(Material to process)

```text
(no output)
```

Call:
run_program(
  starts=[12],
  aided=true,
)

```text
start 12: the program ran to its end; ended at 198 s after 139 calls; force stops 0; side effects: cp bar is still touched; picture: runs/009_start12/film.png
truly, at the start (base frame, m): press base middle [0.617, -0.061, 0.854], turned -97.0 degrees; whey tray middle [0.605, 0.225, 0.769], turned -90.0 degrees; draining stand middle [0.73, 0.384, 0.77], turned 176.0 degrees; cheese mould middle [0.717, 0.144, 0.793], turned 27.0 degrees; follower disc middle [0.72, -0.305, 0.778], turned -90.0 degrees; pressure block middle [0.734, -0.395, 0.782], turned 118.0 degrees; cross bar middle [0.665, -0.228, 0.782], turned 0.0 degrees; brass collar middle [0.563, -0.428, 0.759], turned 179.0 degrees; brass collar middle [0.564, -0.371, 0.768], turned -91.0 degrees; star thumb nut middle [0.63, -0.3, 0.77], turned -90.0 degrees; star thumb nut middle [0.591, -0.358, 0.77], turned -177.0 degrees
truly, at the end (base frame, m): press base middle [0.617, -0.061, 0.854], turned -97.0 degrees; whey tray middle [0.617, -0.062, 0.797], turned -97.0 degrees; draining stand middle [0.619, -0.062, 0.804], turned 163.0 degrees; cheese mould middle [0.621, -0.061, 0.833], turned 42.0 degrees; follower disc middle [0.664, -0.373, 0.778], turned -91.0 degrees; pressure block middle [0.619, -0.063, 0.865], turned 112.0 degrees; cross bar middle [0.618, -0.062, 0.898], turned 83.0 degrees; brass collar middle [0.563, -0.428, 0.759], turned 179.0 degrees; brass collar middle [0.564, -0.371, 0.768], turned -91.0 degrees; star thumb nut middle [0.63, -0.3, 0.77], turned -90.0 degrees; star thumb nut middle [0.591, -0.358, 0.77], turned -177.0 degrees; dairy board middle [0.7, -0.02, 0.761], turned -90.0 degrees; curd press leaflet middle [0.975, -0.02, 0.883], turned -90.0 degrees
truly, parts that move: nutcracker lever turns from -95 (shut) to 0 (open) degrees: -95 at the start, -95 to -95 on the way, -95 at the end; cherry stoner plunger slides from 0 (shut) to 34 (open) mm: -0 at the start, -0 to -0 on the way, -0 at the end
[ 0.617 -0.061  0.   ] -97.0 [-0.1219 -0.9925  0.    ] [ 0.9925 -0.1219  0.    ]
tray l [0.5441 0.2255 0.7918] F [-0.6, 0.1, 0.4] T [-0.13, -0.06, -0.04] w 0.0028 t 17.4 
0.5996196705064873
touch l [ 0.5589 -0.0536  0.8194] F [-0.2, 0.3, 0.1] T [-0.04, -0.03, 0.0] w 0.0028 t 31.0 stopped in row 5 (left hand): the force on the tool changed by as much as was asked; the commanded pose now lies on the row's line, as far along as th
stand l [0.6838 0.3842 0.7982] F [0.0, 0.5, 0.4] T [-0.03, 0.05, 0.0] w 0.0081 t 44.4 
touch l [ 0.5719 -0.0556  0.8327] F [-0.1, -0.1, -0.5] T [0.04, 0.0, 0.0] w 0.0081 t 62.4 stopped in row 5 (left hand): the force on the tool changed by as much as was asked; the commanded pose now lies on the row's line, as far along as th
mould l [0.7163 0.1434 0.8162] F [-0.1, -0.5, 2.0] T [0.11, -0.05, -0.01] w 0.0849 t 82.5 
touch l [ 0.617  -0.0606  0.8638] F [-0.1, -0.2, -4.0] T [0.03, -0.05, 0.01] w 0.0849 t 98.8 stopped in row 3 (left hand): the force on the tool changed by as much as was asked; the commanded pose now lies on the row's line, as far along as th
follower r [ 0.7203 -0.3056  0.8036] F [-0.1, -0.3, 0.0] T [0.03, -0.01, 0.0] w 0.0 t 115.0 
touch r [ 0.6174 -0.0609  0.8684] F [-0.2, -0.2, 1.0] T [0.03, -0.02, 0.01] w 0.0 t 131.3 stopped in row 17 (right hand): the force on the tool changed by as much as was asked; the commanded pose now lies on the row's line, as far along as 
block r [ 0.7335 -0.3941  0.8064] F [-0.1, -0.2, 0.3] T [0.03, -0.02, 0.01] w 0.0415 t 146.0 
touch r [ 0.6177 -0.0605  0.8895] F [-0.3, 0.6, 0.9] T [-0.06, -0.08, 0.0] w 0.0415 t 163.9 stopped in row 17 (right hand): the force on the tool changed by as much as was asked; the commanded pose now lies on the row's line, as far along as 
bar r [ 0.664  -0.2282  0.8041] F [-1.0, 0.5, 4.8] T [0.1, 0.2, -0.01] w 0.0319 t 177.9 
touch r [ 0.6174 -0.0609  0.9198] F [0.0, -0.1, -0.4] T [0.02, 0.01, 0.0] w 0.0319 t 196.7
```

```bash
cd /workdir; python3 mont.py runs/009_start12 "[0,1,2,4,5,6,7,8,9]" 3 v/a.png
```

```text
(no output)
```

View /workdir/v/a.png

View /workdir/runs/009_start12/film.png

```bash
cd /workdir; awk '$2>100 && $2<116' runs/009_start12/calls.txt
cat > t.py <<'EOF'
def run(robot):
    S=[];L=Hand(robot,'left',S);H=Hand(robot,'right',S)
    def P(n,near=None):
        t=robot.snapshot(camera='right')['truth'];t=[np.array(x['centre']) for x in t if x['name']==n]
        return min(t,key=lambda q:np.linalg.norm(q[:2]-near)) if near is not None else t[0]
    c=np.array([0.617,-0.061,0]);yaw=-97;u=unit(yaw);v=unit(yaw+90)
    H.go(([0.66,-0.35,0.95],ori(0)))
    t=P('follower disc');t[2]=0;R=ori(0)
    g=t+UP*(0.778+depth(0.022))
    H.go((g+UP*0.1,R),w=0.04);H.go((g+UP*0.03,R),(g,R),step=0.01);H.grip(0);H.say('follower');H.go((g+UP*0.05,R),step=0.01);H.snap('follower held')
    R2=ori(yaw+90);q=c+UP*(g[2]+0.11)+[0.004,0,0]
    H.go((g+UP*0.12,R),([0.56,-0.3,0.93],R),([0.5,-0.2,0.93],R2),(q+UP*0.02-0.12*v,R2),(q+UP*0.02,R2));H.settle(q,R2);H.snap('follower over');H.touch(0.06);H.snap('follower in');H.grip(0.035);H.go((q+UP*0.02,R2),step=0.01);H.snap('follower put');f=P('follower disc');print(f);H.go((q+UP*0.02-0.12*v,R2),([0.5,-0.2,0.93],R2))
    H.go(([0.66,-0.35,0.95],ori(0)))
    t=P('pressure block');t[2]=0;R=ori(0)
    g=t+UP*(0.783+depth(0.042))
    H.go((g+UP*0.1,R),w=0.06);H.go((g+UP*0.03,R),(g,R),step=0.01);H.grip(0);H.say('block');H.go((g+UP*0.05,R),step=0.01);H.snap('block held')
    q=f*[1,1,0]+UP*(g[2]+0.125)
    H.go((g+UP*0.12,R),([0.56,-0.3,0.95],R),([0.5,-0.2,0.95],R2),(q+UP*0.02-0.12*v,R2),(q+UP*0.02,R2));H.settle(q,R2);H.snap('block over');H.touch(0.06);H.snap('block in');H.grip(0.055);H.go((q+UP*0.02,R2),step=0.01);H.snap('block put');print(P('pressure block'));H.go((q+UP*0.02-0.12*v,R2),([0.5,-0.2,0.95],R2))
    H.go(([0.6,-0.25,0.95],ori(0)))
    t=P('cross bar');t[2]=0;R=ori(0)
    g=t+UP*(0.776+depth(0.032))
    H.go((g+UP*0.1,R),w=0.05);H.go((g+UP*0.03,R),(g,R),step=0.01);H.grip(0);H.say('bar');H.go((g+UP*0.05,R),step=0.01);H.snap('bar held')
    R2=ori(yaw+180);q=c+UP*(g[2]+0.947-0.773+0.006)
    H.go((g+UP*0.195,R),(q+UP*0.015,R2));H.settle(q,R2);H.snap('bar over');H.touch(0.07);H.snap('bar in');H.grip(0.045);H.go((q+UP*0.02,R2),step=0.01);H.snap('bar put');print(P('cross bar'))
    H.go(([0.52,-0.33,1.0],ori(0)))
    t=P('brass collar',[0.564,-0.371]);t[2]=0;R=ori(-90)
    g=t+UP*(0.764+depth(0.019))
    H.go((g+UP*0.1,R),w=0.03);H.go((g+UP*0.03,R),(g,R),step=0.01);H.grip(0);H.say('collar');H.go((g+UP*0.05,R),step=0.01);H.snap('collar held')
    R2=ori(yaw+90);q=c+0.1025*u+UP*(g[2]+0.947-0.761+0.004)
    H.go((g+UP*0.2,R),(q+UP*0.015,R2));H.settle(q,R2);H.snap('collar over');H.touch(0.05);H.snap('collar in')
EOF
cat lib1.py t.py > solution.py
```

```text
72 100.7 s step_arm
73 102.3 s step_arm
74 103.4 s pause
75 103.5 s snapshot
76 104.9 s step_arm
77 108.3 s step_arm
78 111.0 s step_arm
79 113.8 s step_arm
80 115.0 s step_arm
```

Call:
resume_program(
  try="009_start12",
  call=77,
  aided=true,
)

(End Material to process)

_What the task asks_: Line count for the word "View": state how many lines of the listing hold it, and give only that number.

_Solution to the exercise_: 2